Understanding Antti Lovag's Palais Bulles

This year, NOMAD journeys to the unpredictable architecture of the "Bubble Palace," a radically organic abode on the edge of the Mediterranean.

This year, NOMAD journeys to the unpredictable architecture of the "Bubble Palace," a radically organic abode on the edge of the Mediterranean.

Photography by Studio J'Adore Ce Que Vous Faites. Courtesy of NOMAD.
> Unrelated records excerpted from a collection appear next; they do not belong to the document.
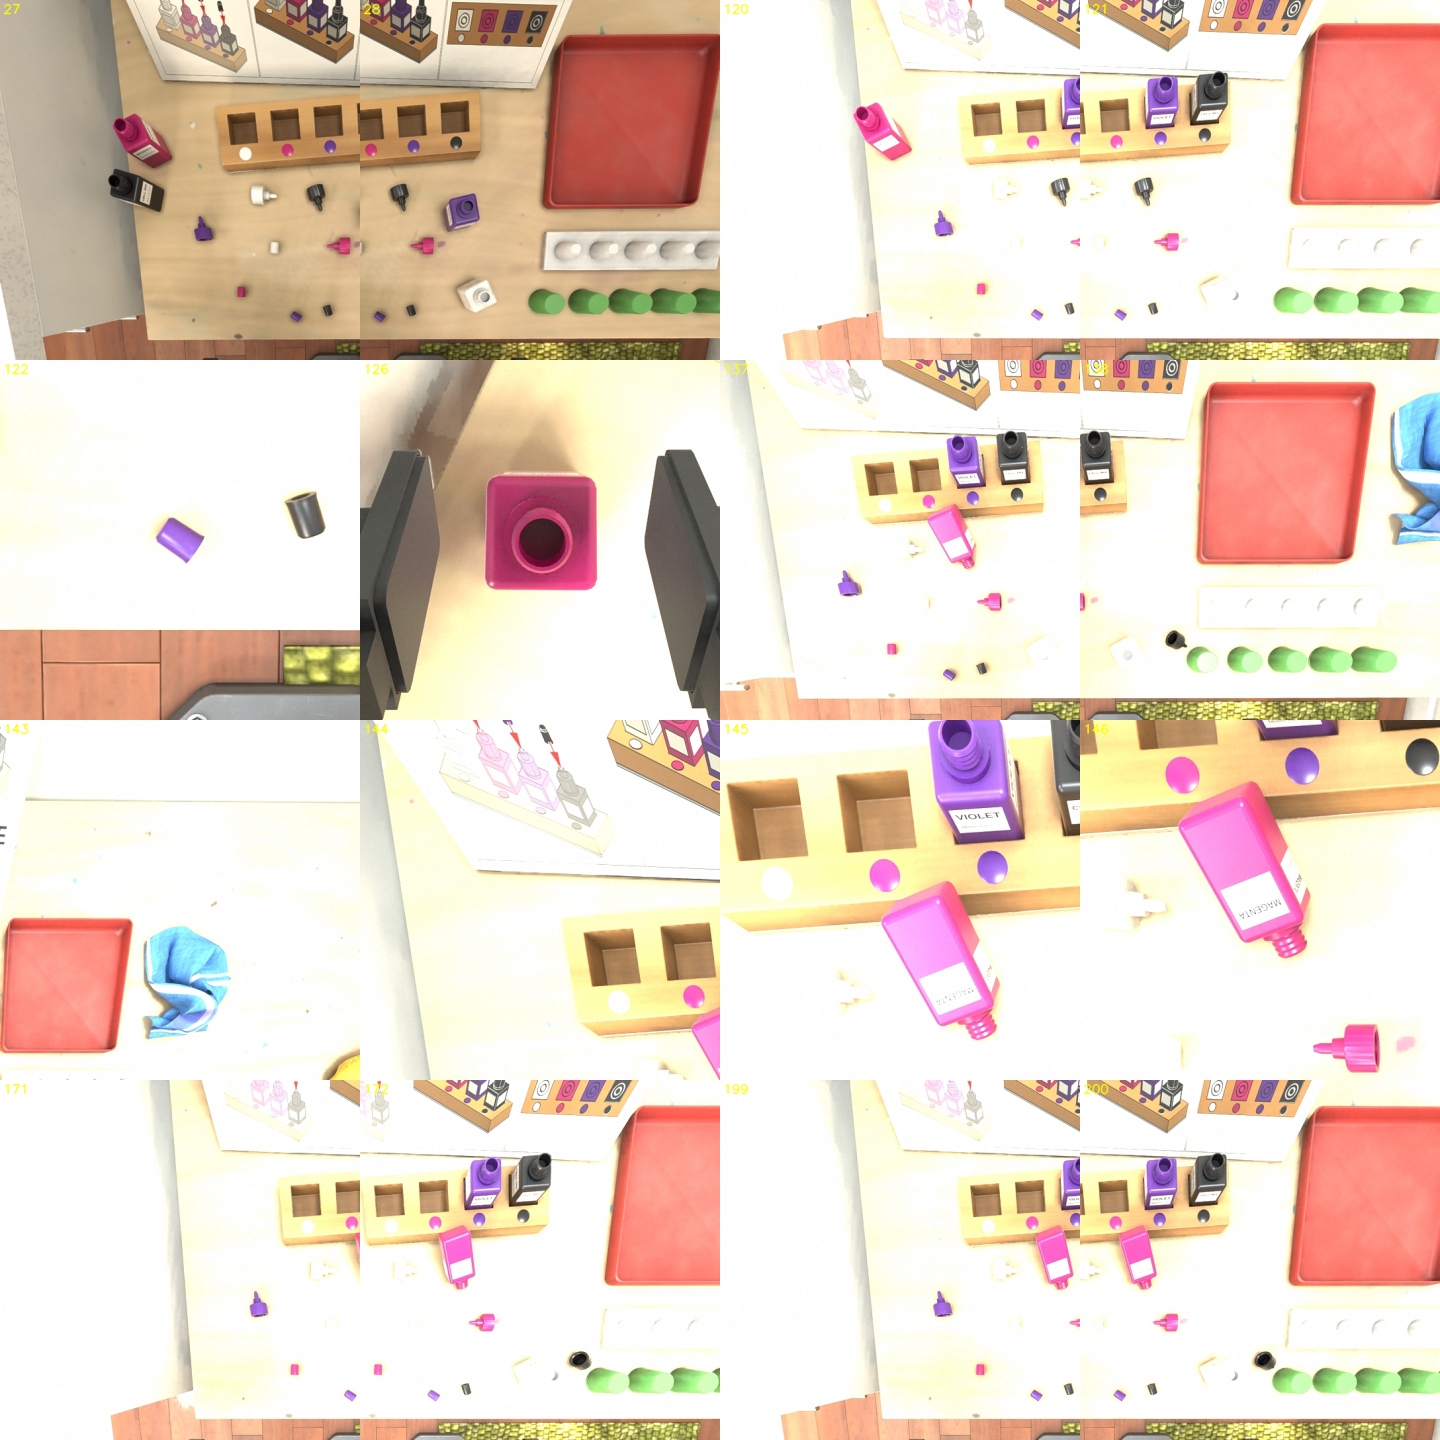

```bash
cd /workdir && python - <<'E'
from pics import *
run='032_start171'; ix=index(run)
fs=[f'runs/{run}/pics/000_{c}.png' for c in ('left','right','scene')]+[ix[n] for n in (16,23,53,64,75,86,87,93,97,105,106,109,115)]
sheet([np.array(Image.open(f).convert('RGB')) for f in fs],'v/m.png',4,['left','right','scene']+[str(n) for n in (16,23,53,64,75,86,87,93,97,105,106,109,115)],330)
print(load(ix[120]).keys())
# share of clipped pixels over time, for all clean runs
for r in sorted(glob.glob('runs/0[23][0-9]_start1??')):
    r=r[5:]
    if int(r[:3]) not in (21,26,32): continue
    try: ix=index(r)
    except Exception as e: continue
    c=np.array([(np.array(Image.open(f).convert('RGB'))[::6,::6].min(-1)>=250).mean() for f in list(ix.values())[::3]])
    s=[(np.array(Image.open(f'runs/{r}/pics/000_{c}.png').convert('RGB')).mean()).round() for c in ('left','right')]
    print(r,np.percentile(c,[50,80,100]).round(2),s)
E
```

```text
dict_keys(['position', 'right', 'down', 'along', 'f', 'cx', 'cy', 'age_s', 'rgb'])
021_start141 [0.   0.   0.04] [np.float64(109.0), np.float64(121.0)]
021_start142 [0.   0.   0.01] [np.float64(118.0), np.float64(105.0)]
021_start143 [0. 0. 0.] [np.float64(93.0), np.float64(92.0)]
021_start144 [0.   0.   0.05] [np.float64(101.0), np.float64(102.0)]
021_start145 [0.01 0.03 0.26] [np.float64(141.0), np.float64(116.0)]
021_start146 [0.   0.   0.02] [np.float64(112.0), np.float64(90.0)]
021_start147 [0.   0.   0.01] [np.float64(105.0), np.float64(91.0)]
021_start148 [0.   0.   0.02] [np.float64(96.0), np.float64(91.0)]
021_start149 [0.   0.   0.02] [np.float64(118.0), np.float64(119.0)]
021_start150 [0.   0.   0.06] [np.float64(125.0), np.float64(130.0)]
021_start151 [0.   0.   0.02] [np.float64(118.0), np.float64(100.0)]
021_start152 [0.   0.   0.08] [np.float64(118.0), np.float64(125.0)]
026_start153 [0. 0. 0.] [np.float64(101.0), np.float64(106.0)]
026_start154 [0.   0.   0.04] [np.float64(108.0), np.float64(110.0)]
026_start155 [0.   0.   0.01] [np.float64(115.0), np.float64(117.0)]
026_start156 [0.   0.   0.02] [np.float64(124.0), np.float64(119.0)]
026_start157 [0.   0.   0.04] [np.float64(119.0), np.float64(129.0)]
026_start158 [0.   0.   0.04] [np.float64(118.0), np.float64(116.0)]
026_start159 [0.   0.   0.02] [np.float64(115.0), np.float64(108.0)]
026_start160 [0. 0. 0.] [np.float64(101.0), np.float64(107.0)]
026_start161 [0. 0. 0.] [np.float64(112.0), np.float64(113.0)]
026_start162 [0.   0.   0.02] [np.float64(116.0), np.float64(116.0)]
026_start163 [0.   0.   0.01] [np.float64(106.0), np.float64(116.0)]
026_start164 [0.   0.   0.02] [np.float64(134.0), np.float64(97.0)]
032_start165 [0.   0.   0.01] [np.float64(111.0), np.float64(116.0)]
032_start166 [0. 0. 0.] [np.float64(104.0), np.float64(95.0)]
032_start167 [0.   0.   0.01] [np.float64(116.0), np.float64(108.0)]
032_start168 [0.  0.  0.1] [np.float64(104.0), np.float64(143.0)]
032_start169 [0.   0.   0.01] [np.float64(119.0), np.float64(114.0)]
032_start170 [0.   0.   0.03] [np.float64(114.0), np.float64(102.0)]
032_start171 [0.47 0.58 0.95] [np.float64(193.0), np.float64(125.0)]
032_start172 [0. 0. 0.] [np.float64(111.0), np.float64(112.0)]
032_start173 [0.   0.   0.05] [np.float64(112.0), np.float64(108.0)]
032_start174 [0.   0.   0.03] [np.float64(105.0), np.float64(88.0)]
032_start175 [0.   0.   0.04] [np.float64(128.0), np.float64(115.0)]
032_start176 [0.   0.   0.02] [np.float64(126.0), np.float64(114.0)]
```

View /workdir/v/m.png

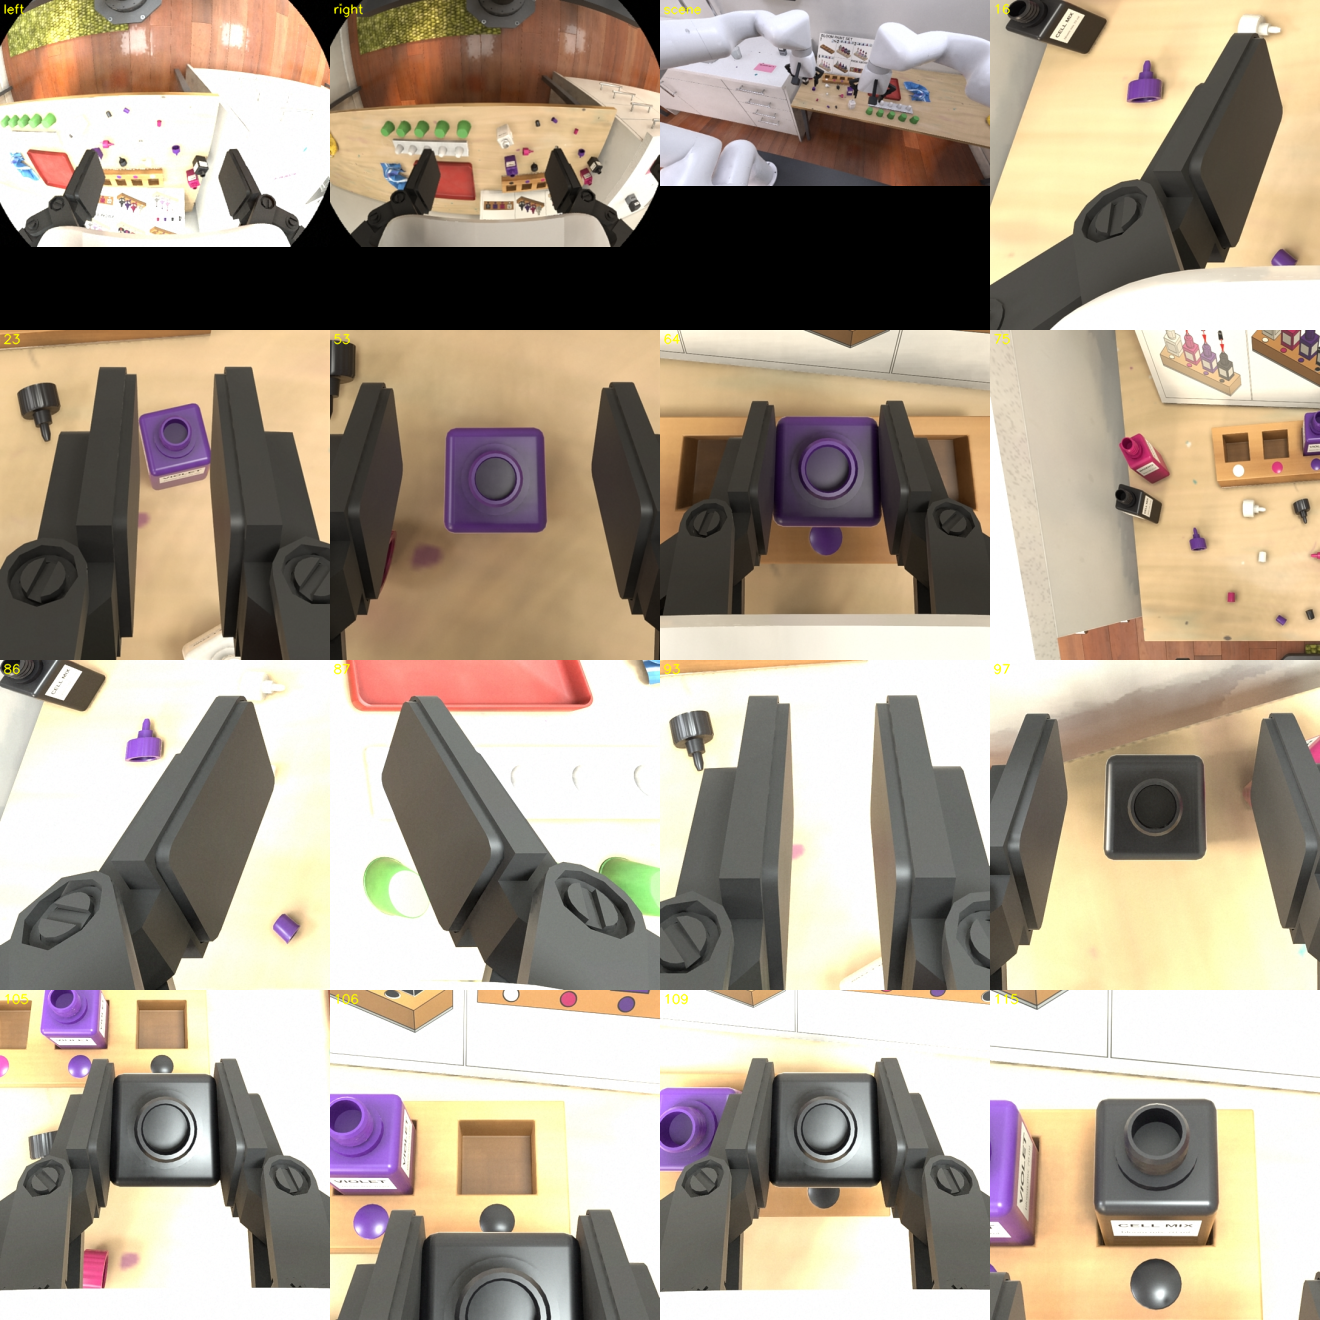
Palais Bulles, the destination that inspired this year's NOMAD and Phillips private sales collaboration, is a building that is easily and often misunderstood. Lavishly extending its extravagant bubbles over 1,200 square meters with views onto the Mediterranean Sea, it features ten original suites, an open-air amphitheater of 500 seats and a garden space comprising over 8,500 square meters, including a swimming pool and various smaller, flowing ponds. Undoubtedly, this is an estate of flourishing grandeur—but it is also a radical piece of architecture that proposes new ways of living without compromise.

 

 

Owned by the 98-year-old design legend Pierre Cardin since 1992, it was originally built by the Hungarian architect Antti Lovag for his friend and patron, the French industrialist Pierre Bernard, and completed in 1989. Lovag coined the term habitology to describe his style, which is defined by strictly organic forms that reconcile nature with the built environment instead of distancing the two. Always starting from conceptualizing the interior of a new project, he claims the exteriors followed as a direct result of this commitment to human living spaces.

Photography by Studio J'Adore Ce Que Vous Faites. Courtesy of NOMAD

Photography by Studio J'Adore Ce Que Vous Faites. Courtesy of NOMAD

 

Fleshy ochre tones and round shapes mimic the organic quality of nature and the feminine within domestic interiors, bringing the human dimension back and prioritizing the physical and mental experience as an architectural style. Herewith lies the key for understanding Lovag’s architecture, looking beyond its apparent grandeur and into the core of the radical experience it offers.

Antti Lovag was born in Hungary in 1920 to Finnish-Russian parents and arrived in France in 1947 where he gained his first experience with Jean Prouvé. In the 1960s, Lovag started working with Jacques Couëlle, applying his ideals of an organic architecture into a constant position.

Palais Bulles is a visionary project that remains today as a strong and utopian architecture exploring the way we evolve in domestic space. - Nicolas Bellavance-Lecompte

“Whether for economic reasons or lack of technical solutions, human beings have confined themselves to cubes full of dead ends and angles that impede our movement and break our harmony” the luminary explained in one of his rare interviews with Alex Marashian. His is an architecture that is antagonistic in its desire to liberate the eye and body from the dictate of modernism’s straightness. Bare of pretense, Palais Bulles enchants with an appreciation for the natural world that is contagious, unique, and in stark contrast. Not without reason has it been popular as location for the sparkling after parties of the Cannes Film Festival and extravagant productions by Cardin, Dior and Jacquemus. For the current owner, the place is a source of joy and shared enjoyment. “I’ve known nothing but happiness [here], including magical evenings and unforgettable parties. I’ve hosted many celebrities here,” he told the French newspaper, Le Figaro. Palais Bulles, it seems, is a place where the unexpected is always a possibility.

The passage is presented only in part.